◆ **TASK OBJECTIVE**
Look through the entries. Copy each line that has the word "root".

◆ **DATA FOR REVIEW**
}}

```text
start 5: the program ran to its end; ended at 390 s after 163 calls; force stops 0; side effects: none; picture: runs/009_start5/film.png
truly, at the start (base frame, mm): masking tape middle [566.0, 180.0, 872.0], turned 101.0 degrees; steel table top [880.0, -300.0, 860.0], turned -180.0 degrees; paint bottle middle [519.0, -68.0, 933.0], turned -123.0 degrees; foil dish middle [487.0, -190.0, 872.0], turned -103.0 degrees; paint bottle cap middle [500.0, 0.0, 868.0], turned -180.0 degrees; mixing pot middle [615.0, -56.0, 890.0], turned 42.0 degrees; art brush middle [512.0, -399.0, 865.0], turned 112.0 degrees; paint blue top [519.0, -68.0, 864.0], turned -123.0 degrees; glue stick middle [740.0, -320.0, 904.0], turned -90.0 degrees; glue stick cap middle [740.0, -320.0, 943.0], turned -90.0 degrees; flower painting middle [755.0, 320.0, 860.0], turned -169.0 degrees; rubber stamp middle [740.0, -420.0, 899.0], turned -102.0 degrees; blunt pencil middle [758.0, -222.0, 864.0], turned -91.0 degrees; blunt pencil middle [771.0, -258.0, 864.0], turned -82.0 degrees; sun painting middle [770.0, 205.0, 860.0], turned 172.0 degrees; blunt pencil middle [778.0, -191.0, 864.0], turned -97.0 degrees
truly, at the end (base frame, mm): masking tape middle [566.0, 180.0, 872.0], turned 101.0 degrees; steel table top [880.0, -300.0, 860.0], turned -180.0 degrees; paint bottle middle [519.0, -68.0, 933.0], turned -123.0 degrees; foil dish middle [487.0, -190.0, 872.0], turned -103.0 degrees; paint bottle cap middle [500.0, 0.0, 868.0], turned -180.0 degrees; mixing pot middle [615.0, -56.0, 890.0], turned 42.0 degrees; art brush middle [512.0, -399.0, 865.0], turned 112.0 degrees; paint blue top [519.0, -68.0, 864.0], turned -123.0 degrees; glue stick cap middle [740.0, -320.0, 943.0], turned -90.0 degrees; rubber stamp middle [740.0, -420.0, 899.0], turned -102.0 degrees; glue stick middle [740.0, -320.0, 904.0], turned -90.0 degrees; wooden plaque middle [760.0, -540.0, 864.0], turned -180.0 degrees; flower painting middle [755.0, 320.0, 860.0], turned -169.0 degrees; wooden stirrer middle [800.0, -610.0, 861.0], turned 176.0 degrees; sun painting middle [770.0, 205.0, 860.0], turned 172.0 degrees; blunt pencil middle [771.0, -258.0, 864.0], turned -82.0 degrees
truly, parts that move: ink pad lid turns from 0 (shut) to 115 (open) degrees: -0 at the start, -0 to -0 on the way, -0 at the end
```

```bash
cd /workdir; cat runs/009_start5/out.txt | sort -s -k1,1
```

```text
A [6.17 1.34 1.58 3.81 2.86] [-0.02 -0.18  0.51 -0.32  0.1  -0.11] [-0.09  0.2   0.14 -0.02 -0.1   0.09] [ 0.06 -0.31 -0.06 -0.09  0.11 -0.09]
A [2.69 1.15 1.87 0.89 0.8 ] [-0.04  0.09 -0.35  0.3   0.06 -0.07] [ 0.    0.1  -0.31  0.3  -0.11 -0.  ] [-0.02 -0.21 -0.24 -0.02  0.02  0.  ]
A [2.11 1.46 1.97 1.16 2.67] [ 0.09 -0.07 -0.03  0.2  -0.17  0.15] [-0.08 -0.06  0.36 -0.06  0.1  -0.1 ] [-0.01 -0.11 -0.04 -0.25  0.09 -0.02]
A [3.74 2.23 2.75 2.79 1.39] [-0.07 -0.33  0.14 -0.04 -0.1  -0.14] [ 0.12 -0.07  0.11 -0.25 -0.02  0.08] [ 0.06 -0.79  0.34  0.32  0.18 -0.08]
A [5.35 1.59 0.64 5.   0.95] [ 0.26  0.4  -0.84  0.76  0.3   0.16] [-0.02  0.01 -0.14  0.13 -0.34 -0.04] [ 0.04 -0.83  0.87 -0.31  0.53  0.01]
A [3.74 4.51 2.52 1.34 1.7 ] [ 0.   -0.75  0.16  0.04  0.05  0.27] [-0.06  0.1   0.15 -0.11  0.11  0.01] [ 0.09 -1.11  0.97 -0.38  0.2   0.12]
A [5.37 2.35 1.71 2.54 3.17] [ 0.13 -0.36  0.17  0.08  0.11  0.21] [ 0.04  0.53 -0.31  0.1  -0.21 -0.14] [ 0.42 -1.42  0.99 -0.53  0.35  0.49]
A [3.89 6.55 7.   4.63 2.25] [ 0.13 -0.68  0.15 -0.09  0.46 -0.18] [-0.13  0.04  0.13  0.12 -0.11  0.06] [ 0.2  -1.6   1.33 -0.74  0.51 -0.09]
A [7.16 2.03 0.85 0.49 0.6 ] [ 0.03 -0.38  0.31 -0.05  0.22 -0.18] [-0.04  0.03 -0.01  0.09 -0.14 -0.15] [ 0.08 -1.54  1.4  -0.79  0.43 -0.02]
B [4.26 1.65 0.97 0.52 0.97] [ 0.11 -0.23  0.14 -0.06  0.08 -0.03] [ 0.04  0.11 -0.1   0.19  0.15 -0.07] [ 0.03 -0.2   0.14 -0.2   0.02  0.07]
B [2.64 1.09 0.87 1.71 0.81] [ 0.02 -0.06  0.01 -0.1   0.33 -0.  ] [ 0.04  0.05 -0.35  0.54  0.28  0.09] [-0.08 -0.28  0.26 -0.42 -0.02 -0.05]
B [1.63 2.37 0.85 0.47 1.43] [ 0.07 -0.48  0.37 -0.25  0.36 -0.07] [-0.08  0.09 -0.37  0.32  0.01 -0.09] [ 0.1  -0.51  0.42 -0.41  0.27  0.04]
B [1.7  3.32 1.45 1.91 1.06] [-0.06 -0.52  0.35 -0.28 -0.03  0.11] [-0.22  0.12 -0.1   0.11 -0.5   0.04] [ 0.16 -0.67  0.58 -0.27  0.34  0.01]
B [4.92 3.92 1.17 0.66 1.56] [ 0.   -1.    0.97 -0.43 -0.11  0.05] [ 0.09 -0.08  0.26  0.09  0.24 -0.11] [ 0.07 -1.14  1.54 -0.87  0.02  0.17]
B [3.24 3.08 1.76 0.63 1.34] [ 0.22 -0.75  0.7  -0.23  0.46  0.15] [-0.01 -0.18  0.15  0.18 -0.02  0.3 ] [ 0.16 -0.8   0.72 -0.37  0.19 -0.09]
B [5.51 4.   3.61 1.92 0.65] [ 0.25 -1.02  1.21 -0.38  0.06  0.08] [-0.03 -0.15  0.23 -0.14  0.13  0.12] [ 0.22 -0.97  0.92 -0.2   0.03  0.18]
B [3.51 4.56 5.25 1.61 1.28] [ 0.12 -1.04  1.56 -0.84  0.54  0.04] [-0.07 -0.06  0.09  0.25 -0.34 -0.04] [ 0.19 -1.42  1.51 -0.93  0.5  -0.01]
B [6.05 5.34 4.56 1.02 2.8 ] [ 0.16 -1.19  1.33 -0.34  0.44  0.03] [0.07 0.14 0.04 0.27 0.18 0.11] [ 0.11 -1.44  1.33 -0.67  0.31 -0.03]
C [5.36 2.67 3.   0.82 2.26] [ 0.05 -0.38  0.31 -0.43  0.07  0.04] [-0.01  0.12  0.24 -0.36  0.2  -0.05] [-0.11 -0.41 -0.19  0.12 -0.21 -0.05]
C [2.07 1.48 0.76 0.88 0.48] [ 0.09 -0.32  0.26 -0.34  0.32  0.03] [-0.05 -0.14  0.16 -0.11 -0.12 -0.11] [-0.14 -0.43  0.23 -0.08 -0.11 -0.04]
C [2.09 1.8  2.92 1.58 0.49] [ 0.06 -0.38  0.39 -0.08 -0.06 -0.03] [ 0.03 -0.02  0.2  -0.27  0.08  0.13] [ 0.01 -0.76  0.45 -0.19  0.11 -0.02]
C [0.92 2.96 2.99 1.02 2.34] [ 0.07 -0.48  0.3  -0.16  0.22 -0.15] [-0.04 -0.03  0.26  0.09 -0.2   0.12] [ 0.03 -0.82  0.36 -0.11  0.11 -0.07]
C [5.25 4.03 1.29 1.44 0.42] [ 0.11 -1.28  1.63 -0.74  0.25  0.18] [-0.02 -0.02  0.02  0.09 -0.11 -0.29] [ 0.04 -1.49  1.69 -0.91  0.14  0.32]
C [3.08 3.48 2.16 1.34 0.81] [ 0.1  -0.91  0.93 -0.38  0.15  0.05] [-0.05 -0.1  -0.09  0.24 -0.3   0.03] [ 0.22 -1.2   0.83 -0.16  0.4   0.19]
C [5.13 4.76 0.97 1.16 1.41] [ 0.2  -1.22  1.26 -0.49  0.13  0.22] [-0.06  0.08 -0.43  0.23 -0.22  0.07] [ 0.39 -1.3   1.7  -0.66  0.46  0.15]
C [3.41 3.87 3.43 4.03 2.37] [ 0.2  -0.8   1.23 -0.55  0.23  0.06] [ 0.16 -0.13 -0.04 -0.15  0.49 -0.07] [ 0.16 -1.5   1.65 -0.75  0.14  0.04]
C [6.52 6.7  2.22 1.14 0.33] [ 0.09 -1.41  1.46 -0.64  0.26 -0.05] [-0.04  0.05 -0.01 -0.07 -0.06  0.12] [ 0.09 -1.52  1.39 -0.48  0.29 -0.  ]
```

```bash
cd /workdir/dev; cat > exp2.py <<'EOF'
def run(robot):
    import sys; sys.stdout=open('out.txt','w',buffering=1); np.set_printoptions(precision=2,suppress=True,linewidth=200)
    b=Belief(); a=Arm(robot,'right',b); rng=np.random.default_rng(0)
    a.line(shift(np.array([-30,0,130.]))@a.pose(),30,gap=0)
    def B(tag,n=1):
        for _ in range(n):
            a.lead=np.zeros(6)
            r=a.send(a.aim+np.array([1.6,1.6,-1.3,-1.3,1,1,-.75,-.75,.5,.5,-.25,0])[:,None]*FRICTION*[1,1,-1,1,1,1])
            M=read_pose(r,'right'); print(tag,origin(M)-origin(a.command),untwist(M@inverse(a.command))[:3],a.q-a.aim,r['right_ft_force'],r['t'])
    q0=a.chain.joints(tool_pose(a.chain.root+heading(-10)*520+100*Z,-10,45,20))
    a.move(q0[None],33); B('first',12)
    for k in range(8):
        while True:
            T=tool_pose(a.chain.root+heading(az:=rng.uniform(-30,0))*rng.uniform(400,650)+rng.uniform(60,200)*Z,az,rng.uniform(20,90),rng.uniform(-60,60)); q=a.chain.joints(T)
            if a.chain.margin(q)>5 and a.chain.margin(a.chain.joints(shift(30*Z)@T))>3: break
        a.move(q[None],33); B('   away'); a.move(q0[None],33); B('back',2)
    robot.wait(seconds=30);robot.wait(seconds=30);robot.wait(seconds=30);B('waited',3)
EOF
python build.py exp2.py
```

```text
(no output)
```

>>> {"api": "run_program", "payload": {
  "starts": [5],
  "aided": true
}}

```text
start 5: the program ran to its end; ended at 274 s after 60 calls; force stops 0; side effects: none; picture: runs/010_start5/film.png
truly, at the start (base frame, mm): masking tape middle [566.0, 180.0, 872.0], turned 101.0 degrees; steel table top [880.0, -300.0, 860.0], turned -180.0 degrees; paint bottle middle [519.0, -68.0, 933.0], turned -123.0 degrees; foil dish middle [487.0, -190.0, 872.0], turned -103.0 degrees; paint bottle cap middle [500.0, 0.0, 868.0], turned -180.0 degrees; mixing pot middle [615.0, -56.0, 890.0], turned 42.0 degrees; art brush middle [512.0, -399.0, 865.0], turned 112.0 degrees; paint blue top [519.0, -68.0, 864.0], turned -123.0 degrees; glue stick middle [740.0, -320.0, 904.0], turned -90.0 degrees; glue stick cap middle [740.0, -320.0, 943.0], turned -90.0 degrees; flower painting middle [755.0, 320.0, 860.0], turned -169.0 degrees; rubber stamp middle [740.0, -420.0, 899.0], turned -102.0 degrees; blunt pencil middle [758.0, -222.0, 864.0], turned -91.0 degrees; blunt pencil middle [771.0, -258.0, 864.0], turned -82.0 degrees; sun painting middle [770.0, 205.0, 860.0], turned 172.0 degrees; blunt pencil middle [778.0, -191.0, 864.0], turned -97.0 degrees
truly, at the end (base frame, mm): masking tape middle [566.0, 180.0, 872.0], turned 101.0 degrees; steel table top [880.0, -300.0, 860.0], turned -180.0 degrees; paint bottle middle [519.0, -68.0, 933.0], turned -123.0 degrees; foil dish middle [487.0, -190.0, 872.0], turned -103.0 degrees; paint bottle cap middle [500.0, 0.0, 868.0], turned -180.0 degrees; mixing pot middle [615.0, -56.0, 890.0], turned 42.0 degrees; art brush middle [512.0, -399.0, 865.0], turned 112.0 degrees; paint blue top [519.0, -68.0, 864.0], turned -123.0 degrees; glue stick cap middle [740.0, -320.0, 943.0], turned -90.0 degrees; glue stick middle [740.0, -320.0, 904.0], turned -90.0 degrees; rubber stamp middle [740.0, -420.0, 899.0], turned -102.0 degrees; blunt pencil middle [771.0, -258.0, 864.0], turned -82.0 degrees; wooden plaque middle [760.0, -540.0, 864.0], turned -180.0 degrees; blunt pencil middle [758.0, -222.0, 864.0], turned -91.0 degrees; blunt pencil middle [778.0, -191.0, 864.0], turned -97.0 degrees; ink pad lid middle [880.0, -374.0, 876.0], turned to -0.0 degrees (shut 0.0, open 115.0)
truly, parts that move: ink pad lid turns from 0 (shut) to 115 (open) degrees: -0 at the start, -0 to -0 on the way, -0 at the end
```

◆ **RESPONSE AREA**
    q0=a.chain.joints(tool_pose(a.chain.root+heading(-10)*520+100*Z,-10,45,20))
            T=tool_pose(a.chain.root+heading(az:=rng.uniform(-30,0))*rng.uniform(400,650)+rng.uniform(60,200)*Z,az,rng.uniform(20,90),rng.uniform(-60,60)); q=a.chain.joints(T)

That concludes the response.